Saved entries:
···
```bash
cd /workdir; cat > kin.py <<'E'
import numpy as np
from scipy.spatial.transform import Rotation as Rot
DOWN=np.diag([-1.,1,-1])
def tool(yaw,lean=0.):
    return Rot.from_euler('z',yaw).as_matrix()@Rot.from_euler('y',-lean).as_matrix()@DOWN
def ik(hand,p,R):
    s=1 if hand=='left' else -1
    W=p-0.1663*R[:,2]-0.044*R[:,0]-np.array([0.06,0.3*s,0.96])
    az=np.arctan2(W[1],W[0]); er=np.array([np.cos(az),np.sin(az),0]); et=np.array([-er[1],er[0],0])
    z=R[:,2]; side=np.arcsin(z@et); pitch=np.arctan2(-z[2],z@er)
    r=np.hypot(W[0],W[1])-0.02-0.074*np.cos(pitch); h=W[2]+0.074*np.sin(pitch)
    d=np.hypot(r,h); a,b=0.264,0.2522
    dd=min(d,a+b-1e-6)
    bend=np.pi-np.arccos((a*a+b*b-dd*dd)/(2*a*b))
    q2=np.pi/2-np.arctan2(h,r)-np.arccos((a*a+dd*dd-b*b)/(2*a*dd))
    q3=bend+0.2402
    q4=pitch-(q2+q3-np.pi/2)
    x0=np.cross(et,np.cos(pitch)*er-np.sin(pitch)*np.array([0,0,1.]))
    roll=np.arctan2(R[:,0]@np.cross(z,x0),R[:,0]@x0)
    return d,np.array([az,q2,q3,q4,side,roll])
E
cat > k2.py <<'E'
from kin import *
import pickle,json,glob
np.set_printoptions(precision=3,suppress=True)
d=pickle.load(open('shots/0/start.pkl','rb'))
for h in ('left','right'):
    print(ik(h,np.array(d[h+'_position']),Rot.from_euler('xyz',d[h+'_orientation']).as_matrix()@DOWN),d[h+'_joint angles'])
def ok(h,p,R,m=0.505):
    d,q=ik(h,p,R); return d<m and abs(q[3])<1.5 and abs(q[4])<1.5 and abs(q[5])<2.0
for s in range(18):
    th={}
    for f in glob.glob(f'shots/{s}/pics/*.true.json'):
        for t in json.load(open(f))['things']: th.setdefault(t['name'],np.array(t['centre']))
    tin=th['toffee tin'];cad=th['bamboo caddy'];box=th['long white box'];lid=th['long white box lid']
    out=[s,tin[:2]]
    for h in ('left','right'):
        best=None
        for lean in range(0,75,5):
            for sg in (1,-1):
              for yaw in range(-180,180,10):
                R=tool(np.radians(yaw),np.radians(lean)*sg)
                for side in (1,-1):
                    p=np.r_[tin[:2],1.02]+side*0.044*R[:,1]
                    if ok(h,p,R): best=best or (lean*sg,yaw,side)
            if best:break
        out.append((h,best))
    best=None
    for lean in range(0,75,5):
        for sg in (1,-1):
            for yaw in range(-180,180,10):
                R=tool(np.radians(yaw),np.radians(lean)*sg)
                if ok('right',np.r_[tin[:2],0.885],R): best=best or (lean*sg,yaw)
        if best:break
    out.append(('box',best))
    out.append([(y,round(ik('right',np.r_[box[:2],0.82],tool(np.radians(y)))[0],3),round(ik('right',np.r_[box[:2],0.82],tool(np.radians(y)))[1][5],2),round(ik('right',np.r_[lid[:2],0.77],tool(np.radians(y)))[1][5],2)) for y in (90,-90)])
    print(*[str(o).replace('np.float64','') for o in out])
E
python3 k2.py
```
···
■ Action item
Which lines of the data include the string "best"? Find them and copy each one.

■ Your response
        best=None
                    if ok(h,p,R): best=best or (lean*sg,yaw,side)
            if best:break
        out.append((h,best))
    best=None
                if ok('right',np.r_[tin[:2],0.885],R): best=best or (lean*sg,yaw)
        if best:break
    out.append(('box',best))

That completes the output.